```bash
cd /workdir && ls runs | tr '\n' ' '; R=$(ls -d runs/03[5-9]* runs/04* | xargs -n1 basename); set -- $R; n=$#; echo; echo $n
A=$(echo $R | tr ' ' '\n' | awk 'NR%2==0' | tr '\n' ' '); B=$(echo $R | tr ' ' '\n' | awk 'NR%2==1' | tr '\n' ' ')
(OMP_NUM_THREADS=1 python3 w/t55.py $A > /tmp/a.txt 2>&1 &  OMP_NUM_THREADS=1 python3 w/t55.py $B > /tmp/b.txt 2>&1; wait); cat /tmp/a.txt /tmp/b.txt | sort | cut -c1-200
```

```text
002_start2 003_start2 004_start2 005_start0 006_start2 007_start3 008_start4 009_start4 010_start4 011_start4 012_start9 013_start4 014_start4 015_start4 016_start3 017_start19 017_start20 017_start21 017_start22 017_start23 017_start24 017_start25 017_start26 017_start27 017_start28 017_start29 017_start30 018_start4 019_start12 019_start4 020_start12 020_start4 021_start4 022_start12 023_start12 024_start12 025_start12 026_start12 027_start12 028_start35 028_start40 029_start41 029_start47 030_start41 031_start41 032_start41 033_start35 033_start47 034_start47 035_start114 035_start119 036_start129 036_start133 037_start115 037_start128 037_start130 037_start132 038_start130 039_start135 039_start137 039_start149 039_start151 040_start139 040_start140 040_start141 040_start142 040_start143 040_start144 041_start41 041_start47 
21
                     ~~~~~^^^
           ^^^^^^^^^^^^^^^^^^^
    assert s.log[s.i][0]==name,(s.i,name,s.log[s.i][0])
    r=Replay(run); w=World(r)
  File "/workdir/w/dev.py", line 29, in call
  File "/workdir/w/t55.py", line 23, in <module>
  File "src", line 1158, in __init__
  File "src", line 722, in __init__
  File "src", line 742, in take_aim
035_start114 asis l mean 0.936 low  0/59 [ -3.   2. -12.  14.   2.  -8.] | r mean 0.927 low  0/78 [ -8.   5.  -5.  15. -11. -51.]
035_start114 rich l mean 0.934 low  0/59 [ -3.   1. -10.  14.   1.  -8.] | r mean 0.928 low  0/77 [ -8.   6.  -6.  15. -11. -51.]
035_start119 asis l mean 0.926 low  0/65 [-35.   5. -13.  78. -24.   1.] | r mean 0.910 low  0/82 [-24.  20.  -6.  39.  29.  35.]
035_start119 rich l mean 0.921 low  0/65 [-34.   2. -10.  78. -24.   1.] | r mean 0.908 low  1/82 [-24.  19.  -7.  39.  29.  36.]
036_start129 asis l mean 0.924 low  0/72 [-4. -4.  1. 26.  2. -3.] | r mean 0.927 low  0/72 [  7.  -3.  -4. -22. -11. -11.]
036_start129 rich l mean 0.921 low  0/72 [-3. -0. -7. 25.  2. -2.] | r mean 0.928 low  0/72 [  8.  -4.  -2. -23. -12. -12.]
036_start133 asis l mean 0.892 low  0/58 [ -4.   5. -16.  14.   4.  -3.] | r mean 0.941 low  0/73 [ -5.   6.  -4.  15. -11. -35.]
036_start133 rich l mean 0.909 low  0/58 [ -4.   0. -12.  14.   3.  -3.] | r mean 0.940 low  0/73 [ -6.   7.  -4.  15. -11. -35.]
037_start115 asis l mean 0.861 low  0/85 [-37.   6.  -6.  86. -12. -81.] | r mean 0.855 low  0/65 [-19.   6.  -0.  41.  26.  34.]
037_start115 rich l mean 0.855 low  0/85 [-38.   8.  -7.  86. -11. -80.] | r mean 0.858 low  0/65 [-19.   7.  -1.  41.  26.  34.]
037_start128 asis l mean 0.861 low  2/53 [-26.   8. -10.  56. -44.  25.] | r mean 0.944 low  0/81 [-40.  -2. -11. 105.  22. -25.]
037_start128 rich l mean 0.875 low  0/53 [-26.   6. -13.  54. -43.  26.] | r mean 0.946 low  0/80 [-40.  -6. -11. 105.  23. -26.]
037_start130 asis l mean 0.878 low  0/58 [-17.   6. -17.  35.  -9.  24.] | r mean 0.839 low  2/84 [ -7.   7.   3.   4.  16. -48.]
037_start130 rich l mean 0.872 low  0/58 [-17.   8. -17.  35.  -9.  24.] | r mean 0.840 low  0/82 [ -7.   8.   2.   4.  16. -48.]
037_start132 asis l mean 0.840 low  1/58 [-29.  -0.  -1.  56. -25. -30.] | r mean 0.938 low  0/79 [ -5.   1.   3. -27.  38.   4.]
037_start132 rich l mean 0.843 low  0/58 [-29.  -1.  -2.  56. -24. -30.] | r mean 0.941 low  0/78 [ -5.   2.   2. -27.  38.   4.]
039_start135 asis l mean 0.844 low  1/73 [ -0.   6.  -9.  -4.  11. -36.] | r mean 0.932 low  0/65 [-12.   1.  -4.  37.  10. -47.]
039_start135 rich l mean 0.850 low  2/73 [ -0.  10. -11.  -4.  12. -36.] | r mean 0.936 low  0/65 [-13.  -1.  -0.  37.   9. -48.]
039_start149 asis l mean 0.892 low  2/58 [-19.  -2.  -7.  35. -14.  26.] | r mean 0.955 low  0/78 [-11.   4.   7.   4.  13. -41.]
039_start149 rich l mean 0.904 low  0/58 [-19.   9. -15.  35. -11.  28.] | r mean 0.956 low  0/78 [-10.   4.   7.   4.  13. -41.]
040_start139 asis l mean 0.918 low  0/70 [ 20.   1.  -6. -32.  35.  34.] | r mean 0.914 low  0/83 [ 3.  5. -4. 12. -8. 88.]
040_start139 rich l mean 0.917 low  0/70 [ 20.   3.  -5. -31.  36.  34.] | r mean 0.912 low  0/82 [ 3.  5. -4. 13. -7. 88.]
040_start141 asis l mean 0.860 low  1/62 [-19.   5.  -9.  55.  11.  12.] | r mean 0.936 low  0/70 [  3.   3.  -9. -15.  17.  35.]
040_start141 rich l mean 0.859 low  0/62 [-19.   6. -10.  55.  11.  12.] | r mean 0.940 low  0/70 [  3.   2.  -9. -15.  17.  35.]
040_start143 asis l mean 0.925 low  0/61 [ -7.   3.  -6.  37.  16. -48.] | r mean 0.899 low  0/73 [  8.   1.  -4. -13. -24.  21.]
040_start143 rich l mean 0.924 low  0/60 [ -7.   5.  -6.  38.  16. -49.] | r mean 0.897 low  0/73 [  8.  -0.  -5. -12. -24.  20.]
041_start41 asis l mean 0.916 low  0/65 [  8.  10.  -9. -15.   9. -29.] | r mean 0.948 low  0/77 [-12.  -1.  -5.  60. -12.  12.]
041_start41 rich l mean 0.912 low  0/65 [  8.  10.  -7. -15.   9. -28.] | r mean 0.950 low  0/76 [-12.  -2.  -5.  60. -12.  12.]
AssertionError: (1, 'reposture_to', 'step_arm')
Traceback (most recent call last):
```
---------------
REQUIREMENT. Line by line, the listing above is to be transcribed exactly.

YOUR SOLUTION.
```bash
cd /workdir && ls runs | tr '\n' ' '; R=$(ls -d runs/03[5-9]* runs/04* | xargs -n1 basename); set -- $R; n=$#; echo; echo $n
A=$(echo $R | tr ' ' '\n' | awk 'NR%2==0' | tr '\n' ' '); B=$(echo $R | tr ' ' '\n' | awk 'NR%2==1' | tr '\n' ' ')
(OMP_NUM_THREADS=1 python3 w/t55.py $A > /tmp/a.txt 2>&1 &  OMP_NUM_THREADS=1 python3 w/t55.py $B > /tmp/b.txt 2>&1; wait); cat /tmp/a.txt /tmp/b.txt | sort | cut -c1-200
```

```text
002_start2 003_start2 004_start2 005_start0 006_start2 007_start3 008_start4 009_start4 010_start4 011_start4 012_start9 013_start4 014_start4 015_start4 016_start3 017_start19 017_start20 017_start21 017_start22 017_start23 017_start24 017_start25 017_start26 017_start27 017_start28 017_start29 017_start30 018_start4 019_start12 019_start4 020_start12 020_start4 021_start4 022_start12 023_start12 024_start12 025_start12 026_start12 027_start12 028_start35 028_start40 029_start41 029_start47 030_start41 031_start41 032_start41 033_start35 033_start47 034_start47 035_start114 035_start119 036_start129 036_start133 037_start115 037_start128 037_start130 037_start132 038_start130 039_start135 039_start137 039_start149 039_start151 040_start139 040_start140 040_start141 040_start142 040_start143 040_start144 041_start41 041_start47 
21
                     ~~~~~^^^
           ^^^^^^^^^^^^^^^^^^^
    assert s.log[s.i][0]==name,(s.i,name,s.log[s.i][0])
    r=Replay(run); w=World(r)
  File "/workdir/w/dev.py", line 29, in call
  File "/workdir/w/t55.py", line 23, in <module>
  File "src", line 1158, in __init__
  File "src", line 722, in __init__
  File "src", line 742, in take_aim
035_start114 asis l mean 0.936 low  0/59 [ -3.   2. -12.  14.   2.  -8.] | r mean 0.927 low  0/78 [ -8.   5.  -5.  15. -11. -51.]
035_start114 rich l mean 0.934 low  0/59 [ -3.   1. -10.  14.   1.  -8.] | r mean 0.928 low  0/77 [ -8.   6.  -6.  15. -11. -51.]
035_start119 asis l mean 0.926 low  0/65 [-35.   5. -13.  78. -24.   1.] | r mean 0.910 low  0/82 [-24.  20.  -6.  39.  29.  35.]
035_start119 rich l mean 0.921 low  0/65 [-34.   2. -10.  78. -24.   1.] | r mean 0.908 low  1/82 [-24.  19.  -7.  39.  29.  36.]
036_start129 asis l mean 0.924 low  0/72 [-4. -4.  1. 26.  2. -3.] | r mean 0.927 low  0/72 [  7.  -3.  -4. -22. -11. -11.]
036_start129 rich l mean 0.921 low  0/72 [-3. -0. -7. 25.  2. -2.] | r mean 0.928 low  0/72 [  8.  -4.  -2. -23. -12. -12.]
036_start133 asis l mean 0.892 low  0/58 [ -4.   5. -16.  14.   4.  -3.] | r mean 0.941 low  0/73 [ -5.   6.  -4.  15. -11. -35.]
036_start133 rich l mean 0.909 low  0/58 [ -4.   0. -12.  14.   3.  -3.] | r mean 0.940 low  0/73 [ -6.   7.  -4.  15. -11. -35.]
037_start115 asis l mean 0.861 low  0/85 [-37.   6.  -6.  86. -12. -81.] | r mean 0.855 low  0/65 [-19.   6.  -0.  41.  26.  34.]
037_start115 rich l mean 0.855 low  0/85 [-38.   8.  -7.  86. -11. -80.] | r mean 0.858 low  0/65 [-19.   7.  -1.  41.  26.  34.]
037_start128 asis l mean 0.861 low  2/53 [-26.   8. -10.  56. -44.  25.] | r mean 0.944 low  0/81 [-40.  -2. -11. 105.  22. -25.]
037_start128 rich l mean 0.875 low  0/53 [-26.   6. -13.  54. -43.  26.] | r mean 0.946 low  0/80 [-40.  -6. -11. 105.  23. -26.]
037_start130 asis l mean 0.878 low  0/58 [-17.   6. -17.  35.  -9.  24.] | r mean 0.839 low  2/84 [ -7.   7.   3.   4.  16. -48.]
037_start130 rich l mean 0.872 low  0/58 [-17.   8. -17.  35.  -9.  24.] | r mean 0.840 low  0/82 [ -7.   8.   2.   4.  16. -48.]
037_start132 asis l mean 0.840 low  1/58 [-29.  -0.  -1.  56. -25. -30.] | r mean 0.938 low  0/79 [ -5.   1.   3. -27.  38.   4.]
037_start132 rich l mean 0.843 low  0/58 [-29.  -1.  -2.  56. -24. -30.] | r mean 0.941 low  0/78 [ -5.   2.   2. -27.  38.   4.]
039_start135 asis l mean 0.844 low  1/73 [ -0.   6.  -9.  -4.  11. -36.] | r mean 0.932 low  0/65 [-12.   1.  -4.  37.  10. -47.]
039_start135 rich l mean 0.850 low  2/73 [ -0.  10. -11.  -4.  12. -36.] | r mean 0.936 low  0/65 [-13.  -1.  -0.  37.   9. -48.]
039_start149 asis l mean 0.892 low  2/58 [-19.  -2.  -7.  35. -14.  26.] | r mean 0.955 low  0/78 [-11.   4.   7.   4.  13. -41.]
039_start149 rich l mean 0.904 low  0/58 [-19.   9. -15.  35. -11.  28.] | r mean 0.956 low  0/78 [-10.   4.   7.   4.  13. -41.]
040_start139 asis l mean 0.918 low  0/70 [ 20.   1.  -6. -32.  35.  34.] | r mean 0.914 low  0/83 [ 3.  5. -4. 12. -8. 88.]
040_start139 rich l mean 0.917 low  0/70 [ 20.   3.  -5. -31.  36.  34.] | r mean 0.912 low  0/82 [ 3.  5. -4. 13. -7. 88.]
040_start141 asis l mean 0.860 low  1/62 [-19.   5.  -9.  55.  11.  12.] | r mean 0.936 low  0/70 [  3.   3.  -9. -15.  17.  35.]
040_start141 rich l mean 0.859 low  0/62 [-19.   6. -10.  55.  11.  12.] | r mean 0.940 low  0/70 [  3.   2.  -9. -15.  17.  35.]
040_start143 asis l mean 0.925 low  0/61 [ -7.   3.  -6.  37.  16. -48.] | r mean 0.899 low  0/73 [  8.   1.  -4. -13. -24.  21.]
040_start143 rich l mean 0.924 low  0/60 [ -7.   5.  -6.  38.  16. -49.] | r mean 0.897 low  0/73 [  8.  -0.  -5. -12. -24.  20.]
041_start41 asis l mean 0.916 low  0/65 [  8.  10.  -9. -15.   9. -29.] | r mean 0.948 low  0/77 [-12.  -1.  -5.  60. -12.  12.]
041_start41 rich l mean 0.912 low  0/65 [  8.  10.  -7. -15.   9. -28.] | r mean 0.950 low  0/76 [-12.  -2.  -5.  60. -12.  12.]
AssertionError: (1, 'reposture_to', 'step_arm')
Traceback (most recent call last):
```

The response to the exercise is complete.